Силенок задушить Таньку у Зои не хватило. Танькино лицо посинело, она хрипела, пыталась закричать, но грудь ее продолжала подниматься и опускаться.
- Дышит, тварь… Кузька, а ну-ка ты! Ты мужик!
Кузьма перевернул Таньку на живот, уперся коленом между лопаток и натянул концы веревки. Ноги Таньки начали биться по земле, тело несколько раз дернулось и замерло.
Дело было сделано. Оставался один вопрос: что делать с трупом? Мысль о том, что труп надо обезобразить, чтобы Таньку не опознали, пришла в голову всем одновременно.
С собой был нож, которым резали хлеб и колбасу. Нож немаленький, Кузе от отца достался, а тот был охотником.

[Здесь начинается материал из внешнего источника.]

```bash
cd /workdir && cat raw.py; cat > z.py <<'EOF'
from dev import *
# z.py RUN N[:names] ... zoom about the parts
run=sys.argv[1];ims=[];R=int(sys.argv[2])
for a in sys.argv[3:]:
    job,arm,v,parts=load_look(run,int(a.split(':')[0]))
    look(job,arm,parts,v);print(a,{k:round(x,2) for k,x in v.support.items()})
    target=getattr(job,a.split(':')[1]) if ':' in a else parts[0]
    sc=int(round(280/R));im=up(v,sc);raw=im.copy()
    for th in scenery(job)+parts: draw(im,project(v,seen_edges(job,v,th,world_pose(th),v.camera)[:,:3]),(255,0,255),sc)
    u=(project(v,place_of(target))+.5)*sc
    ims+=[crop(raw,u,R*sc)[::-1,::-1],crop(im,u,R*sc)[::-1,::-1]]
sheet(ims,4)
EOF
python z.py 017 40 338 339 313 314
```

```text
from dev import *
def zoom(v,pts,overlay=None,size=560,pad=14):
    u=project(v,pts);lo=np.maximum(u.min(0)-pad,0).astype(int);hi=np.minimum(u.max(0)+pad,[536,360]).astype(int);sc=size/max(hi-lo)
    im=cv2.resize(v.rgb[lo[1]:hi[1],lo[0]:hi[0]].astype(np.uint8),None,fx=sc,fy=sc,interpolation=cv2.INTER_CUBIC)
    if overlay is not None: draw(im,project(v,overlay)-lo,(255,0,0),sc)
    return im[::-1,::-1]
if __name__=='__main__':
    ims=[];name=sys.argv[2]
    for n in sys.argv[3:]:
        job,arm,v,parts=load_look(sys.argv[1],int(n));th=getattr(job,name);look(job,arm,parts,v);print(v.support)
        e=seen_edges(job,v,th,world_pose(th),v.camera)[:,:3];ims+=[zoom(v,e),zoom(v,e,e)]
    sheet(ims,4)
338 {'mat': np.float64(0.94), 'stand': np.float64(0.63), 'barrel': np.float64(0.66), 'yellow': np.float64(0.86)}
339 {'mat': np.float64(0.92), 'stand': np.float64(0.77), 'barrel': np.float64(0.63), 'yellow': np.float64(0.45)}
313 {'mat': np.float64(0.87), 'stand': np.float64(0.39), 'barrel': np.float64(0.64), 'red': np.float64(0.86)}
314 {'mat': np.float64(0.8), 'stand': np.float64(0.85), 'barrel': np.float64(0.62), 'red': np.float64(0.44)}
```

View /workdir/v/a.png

Этим-то ножом Кузя и попытался отрезать Танькину голову.
Кто-то вспомнил, что Танька судима по малолетке, и у нее снимали отпечатки пальцев. Значит, и по рукам могут опознать. Кузя переключился на руки. Кисти удалось отрезать, их закопали в овраге. А голову так и не смогли отсечь, хребет оказался слишком толстый, а Кузя, в отличие от отца, охотничьих навыков не имел.
Тело, не долго думая, закопали в двух кварталах от оврага, где уже были закопаны руки. Место там низкое, могилы копать не скоро будут, значит, и до трупа не скоро доберутся.

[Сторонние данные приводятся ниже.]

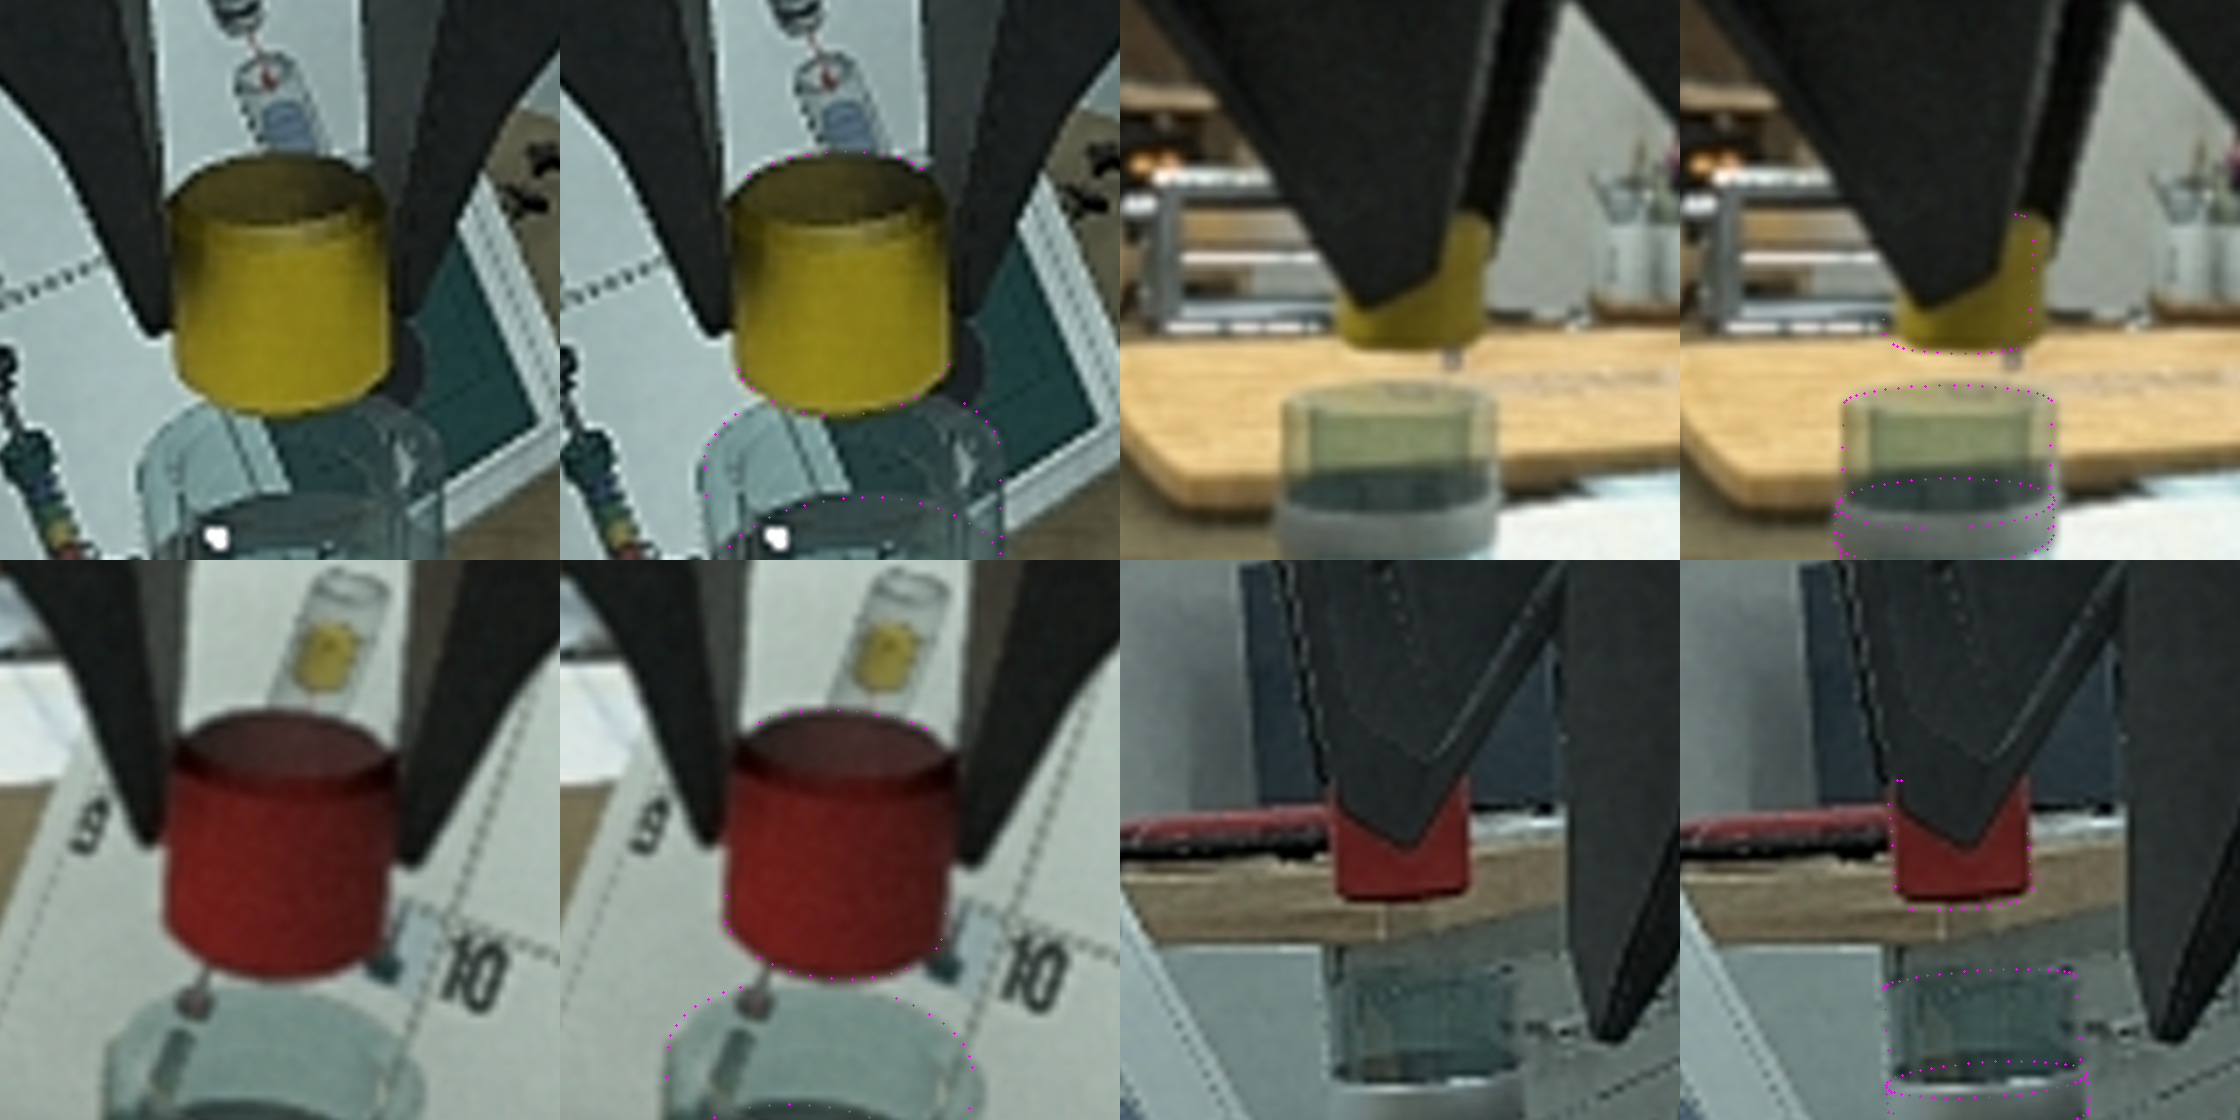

«Слышь, Зой… По ночам уснуть не могу – Таньку вижу. Стоит на краю сестриной могилы, белая вся, на лице кровь, шея распухшая. И руки тянет ко мне, Кузя, говорят, милый, за что ты меня? А рук-то и нет… Обрубки одни! Здесь говорят, что это первый год всем такое чудится. А я утром встаю, смотрю – а у меня ладони в крови. И следы от веревки на них. Как от нее отвязаться, не знаешь?»

Танькина мать на суде заявила иск на пятьсот тысяч рублей. В качестве компенсации причиненных ей нравственных страданий. На вопрос суда, в чем выразились ее страдания, мамашка простодушно ответила: «А вот дочка выросла бы, работать пошла… А я стану старой, кормить меня кто будет? Дочки-то нет…».
Подсудимые сидели в клетке и ржали над теткой. И никакого раскаянья в их глазах не было видно.
Записки, изъятые надзирателями в Сизо, были приобщены к уголовному делу.
Говорят, от Кузи отказалось пять или шесть адвокатов. А одного даже тошнило после ознакомления с материалами дела.